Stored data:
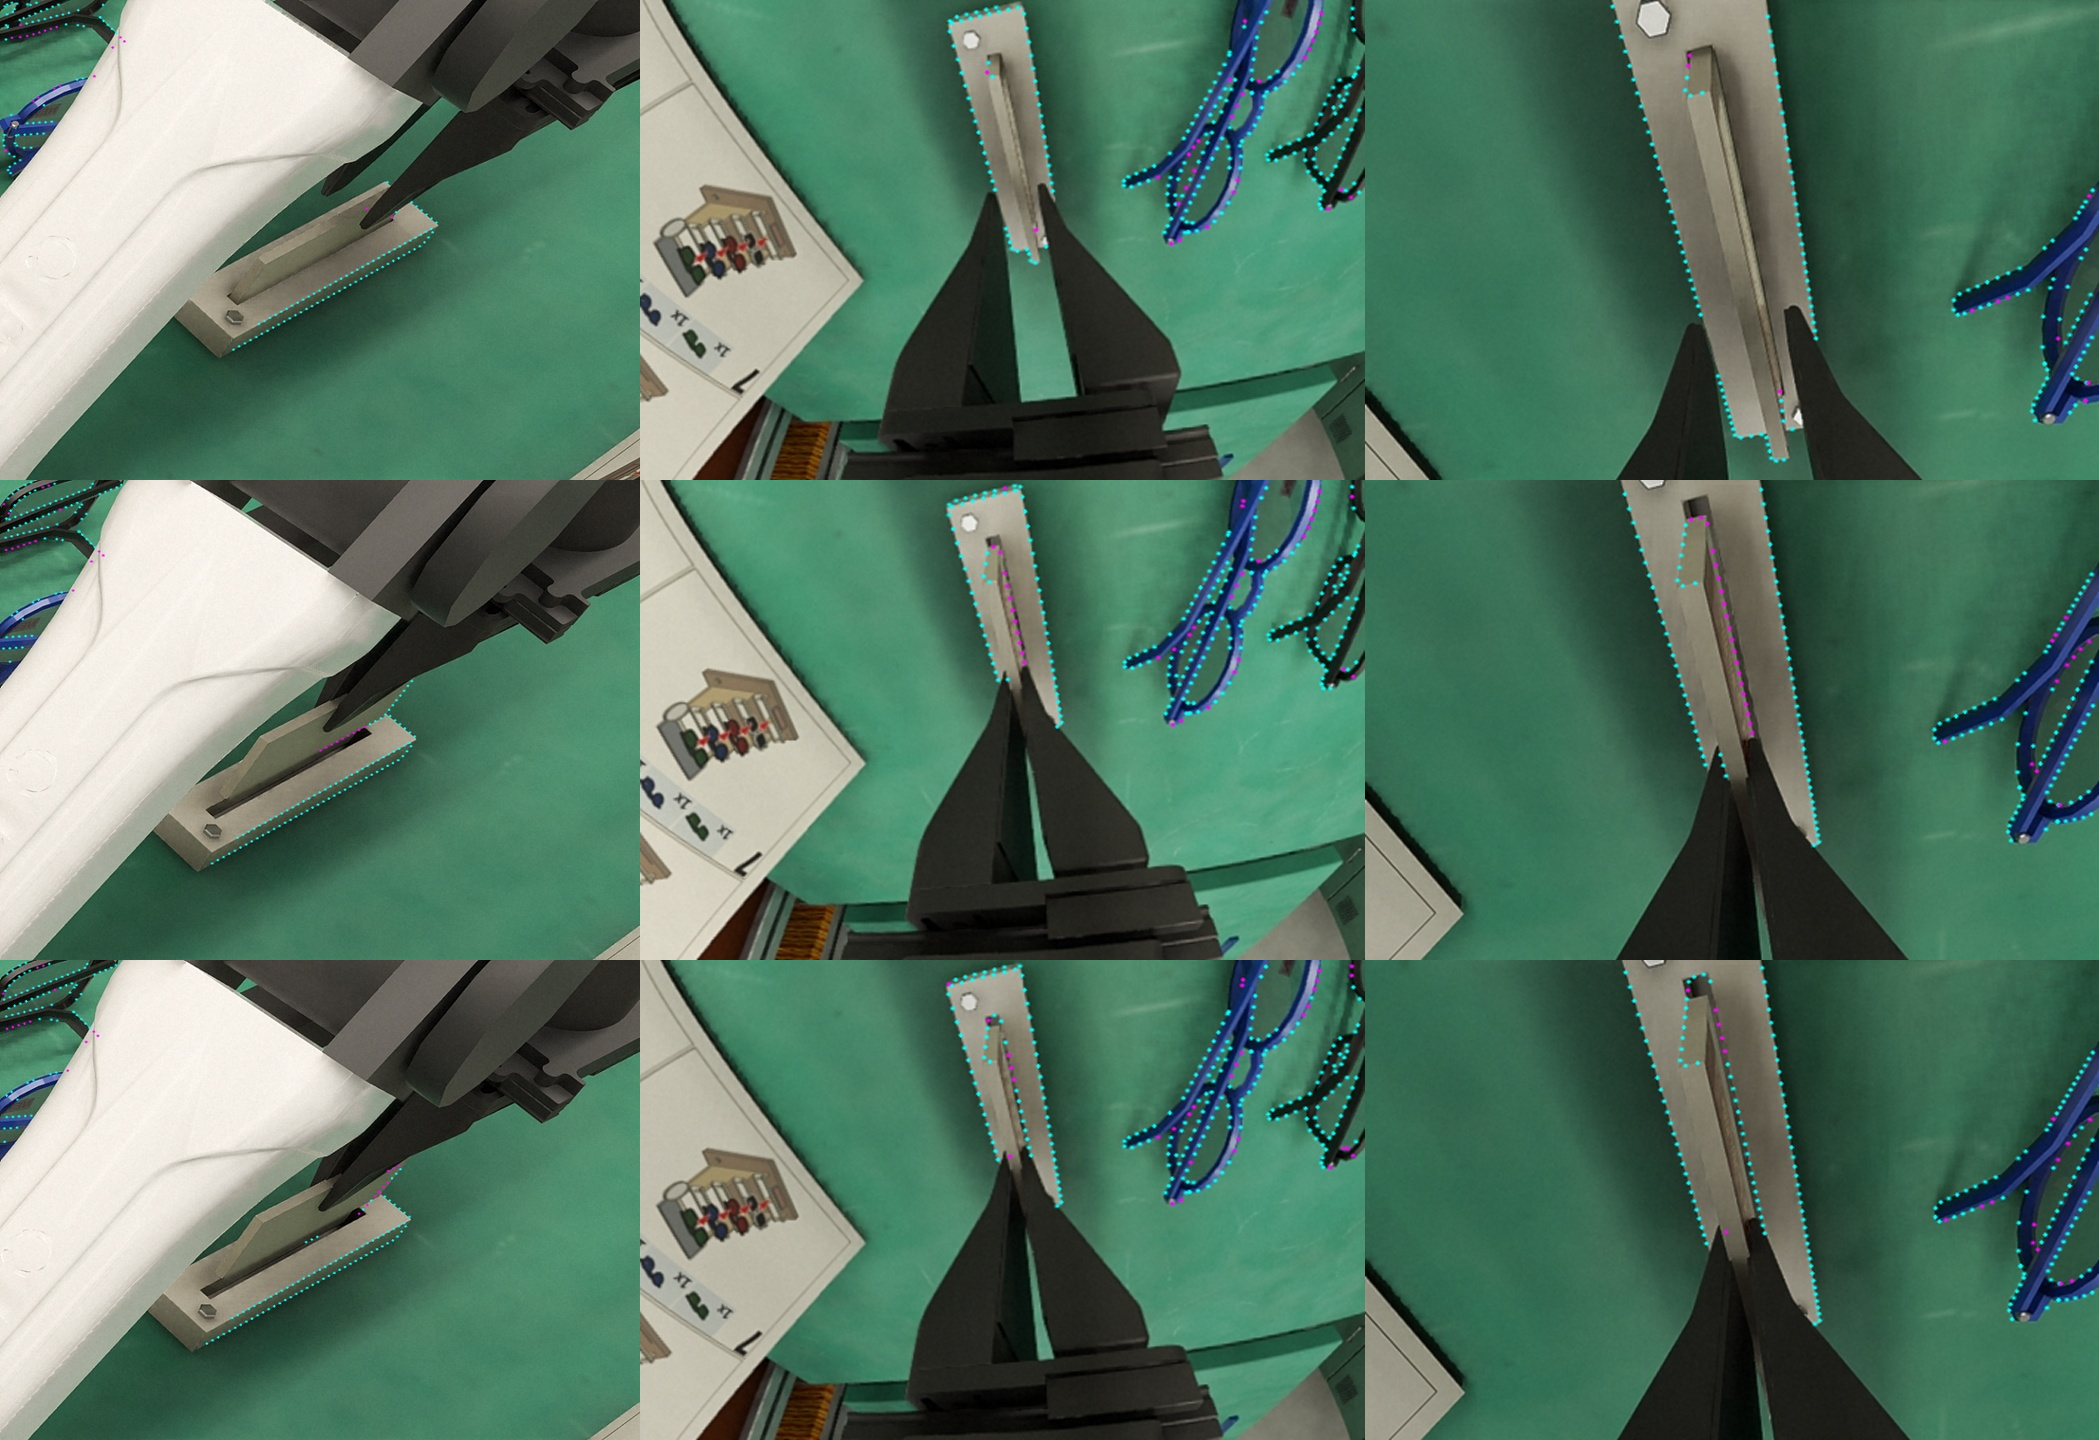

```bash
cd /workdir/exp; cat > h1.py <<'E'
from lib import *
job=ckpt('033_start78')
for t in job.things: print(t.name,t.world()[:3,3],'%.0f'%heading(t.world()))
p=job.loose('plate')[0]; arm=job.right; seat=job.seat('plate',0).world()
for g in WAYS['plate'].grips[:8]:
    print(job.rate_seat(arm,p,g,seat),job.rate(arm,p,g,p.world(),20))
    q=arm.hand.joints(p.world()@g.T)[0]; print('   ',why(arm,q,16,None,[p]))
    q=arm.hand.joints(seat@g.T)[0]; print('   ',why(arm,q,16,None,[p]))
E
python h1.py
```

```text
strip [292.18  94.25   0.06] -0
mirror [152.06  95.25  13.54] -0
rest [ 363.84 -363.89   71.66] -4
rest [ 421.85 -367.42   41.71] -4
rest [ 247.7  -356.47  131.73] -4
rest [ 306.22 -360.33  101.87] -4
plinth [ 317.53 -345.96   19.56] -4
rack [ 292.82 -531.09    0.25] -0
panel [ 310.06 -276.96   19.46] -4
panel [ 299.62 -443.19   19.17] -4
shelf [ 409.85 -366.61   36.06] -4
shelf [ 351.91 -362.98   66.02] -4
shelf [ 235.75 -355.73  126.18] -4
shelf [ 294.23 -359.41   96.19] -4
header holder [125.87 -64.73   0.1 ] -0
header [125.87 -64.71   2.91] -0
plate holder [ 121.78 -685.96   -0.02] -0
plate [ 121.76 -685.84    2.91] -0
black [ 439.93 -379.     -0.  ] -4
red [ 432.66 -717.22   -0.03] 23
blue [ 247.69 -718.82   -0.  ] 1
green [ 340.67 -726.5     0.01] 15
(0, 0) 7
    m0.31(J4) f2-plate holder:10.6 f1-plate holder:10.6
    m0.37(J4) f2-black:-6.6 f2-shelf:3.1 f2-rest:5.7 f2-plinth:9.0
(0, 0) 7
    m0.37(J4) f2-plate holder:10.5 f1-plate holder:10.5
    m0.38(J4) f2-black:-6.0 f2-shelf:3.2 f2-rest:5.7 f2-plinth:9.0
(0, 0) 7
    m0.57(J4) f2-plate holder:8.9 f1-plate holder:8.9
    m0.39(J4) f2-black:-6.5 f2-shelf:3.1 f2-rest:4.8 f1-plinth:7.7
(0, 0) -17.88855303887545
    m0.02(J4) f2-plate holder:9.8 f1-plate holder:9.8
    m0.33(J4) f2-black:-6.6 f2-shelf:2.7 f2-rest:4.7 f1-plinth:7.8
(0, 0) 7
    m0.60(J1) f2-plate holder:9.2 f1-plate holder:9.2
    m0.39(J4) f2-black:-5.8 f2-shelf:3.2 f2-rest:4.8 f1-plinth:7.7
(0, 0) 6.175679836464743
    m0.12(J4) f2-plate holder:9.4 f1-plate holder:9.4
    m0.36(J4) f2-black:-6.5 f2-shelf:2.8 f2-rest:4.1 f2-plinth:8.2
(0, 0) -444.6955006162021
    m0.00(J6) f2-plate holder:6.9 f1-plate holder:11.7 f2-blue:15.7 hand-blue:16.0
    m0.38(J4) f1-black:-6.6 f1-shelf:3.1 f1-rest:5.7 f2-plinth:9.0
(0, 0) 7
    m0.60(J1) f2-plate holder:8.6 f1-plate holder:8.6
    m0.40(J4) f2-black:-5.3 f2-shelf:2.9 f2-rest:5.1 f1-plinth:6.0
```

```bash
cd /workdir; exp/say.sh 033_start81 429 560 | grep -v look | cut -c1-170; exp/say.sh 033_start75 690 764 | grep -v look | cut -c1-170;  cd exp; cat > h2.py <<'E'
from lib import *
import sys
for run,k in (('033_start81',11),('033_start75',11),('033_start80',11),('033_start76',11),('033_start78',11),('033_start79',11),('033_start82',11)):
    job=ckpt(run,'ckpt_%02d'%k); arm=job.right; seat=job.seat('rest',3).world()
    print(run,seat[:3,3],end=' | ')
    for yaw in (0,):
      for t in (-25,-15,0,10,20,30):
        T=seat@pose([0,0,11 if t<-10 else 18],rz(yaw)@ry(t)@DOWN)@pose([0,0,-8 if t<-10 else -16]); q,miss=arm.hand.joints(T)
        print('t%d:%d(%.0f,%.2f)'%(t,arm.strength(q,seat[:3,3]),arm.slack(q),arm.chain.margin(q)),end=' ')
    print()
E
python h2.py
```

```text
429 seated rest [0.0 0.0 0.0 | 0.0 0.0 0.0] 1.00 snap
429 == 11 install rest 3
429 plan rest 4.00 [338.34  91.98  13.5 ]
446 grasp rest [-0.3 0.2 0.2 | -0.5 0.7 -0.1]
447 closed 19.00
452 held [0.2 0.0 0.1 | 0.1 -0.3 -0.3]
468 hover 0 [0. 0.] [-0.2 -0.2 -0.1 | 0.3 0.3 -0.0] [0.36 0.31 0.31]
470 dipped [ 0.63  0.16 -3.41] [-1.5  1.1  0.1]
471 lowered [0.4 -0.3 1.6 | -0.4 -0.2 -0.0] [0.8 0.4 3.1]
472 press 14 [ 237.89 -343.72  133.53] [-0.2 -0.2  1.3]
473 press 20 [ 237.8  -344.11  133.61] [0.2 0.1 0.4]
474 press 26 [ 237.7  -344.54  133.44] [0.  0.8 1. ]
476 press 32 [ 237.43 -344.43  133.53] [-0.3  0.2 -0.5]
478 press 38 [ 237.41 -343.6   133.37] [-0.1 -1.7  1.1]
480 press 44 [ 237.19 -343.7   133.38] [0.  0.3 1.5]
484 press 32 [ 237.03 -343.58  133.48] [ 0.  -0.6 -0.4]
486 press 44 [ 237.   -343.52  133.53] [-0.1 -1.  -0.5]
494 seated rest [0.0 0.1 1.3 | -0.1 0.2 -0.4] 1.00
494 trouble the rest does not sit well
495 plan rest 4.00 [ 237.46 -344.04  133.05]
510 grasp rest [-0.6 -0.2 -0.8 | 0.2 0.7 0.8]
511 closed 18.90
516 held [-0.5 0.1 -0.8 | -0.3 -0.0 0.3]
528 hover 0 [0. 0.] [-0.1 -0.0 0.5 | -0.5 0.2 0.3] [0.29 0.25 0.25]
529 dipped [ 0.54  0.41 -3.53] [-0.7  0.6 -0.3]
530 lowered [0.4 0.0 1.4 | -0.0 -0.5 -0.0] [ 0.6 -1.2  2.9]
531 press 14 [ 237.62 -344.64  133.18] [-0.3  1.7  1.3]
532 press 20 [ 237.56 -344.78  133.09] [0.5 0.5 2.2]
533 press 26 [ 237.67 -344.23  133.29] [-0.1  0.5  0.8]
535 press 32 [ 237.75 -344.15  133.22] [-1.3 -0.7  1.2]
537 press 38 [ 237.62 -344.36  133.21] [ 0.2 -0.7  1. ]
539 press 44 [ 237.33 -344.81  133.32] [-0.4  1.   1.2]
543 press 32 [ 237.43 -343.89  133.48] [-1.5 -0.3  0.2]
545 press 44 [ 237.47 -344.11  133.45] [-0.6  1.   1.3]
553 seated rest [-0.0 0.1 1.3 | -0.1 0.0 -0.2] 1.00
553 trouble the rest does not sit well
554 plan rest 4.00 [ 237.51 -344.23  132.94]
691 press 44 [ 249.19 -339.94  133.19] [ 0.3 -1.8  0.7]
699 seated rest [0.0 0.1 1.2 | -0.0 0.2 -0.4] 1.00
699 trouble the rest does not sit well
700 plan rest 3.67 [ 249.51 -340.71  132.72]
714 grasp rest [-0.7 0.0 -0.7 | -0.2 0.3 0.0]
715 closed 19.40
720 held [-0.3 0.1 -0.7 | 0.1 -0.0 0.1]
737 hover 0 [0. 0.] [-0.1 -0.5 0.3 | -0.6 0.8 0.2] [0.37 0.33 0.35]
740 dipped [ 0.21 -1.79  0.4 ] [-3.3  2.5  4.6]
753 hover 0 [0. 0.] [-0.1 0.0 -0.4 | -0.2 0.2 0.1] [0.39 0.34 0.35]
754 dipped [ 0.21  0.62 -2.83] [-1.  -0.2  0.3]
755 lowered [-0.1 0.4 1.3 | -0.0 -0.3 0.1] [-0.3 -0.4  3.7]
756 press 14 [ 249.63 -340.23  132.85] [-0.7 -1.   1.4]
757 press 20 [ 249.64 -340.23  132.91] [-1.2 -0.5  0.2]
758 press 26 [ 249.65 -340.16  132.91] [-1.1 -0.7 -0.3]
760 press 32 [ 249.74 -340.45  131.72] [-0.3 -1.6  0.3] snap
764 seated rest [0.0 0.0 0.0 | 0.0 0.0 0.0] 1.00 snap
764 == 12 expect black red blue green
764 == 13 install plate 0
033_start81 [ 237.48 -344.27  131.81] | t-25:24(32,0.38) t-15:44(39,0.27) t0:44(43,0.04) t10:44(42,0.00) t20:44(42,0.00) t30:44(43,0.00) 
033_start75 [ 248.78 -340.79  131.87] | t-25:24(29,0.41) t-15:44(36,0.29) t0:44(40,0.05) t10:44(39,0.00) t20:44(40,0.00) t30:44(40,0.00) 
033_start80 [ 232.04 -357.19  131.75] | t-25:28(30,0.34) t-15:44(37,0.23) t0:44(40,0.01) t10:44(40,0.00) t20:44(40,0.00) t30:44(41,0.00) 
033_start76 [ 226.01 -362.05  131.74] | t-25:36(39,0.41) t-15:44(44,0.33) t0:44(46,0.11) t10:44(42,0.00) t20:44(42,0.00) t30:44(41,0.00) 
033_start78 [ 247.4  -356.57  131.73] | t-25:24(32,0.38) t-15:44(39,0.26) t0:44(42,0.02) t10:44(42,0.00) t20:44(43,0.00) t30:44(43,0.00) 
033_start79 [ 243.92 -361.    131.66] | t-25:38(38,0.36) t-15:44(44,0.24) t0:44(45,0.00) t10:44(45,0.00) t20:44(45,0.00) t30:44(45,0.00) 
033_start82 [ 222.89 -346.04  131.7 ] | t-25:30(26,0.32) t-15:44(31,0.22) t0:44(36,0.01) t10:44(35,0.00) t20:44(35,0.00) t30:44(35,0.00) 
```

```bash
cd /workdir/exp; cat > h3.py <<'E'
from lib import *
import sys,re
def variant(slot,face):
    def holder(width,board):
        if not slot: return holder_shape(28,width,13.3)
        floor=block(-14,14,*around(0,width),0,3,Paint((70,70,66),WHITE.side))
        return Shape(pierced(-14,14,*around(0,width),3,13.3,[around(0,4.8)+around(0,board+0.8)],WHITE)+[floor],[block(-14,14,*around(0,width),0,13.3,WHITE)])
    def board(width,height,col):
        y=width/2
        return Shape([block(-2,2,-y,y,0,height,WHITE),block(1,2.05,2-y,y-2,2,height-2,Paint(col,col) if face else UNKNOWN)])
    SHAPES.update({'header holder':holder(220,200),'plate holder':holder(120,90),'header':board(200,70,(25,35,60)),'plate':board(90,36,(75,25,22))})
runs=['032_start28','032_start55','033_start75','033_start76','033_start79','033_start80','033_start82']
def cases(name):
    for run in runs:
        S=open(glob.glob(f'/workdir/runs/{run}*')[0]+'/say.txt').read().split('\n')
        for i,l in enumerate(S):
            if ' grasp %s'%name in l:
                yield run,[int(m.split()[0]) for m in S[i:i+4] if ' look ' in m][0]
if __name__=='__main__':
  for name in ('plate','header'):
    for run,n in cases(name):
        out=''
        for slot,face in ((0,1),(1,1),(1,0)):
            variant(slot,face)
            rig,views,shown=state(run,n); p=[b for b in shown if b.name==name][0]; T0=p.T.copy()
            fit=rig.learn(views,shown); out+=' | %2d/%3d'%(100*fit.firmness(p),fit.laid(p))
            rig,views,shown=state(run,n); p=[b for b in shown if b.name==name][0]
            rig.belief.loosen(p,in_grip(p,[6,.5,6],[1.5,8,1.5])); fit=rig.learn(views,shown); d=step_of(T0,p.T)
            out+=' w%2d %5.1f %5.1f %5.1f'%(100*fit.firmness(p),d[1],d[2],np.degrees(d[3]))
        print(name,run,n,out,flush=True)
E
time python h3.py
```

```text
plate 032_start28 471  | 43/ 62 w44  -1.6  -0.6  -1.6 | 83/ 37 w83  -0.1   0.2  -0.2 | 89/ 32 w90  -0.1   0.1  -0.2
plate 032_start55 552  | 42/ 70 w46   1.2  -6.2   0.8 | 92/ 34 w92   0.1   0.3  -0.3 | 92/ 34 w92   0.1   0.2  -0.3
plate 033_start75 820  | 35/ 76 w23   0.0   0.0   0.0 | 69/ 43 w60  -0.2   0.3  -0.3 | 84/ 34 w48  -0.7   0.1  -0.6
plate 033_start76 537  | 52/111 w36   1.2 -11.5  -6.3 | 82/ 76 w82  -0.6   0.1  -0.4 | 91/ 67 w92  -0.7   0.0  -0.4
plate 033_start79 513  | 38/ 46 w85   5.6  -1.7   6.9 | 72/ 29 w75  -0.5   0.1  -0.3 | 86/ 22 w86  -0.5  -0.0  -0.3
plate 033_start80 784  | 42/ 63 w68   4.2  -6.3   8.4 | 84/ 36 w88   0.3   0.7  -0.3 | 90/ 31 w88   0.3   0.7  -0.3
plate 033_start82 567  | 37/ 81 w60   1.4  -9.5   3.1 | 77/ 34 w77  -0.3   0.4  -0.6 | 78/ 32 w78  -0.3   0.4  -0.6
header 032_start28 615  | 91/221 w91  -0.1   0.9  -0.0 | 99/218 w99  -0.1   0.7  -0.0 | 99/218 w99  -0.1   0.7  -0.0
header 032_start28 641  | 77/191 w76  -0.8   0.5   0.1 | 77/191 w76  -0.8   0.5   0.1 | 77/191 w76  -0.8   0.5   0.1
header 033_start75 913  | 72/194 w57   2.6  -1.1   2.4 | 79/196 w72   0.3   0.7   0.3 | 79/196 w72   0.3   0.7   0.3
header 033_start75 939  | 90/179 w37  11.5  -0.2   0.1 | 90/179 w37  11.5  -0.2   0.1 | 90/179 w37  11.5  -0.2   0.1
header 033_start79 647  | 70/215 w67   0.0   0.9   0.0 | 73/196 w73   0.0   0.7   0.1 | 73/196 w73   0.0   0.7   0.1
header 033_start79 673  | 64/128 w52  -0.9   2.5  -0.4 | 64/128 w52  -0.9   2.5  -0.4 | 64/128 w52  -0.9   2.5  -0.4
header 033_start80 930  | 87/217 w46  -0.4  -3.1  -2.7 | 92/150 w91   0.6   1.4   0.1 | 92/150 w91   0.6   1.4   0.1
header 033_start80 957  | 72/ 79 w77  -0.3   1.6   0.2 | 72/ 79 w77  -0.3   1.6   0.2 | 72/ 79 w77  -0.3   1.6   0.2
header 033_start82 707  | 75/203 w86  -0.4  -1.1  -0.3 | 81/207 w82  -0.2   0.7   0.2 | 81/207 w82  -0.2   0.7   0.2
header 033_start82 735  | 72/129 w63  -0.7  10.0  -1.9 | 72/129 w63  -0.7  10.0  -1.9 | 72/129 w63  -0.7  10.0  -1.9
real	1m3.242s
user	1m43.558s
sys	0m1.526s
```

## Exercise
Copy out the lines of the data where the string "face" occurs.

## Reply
def variant(slot,face):
        return Shape([block(-2,2,-y,y,0,height,WHITE),block(1,2.05,2-y,y-2,2,height-2,Paint(col,col) if face else UNKNOWN)])
        for slot,face in ((0,1),(1,1),(1,0)):
            variant(slot,face)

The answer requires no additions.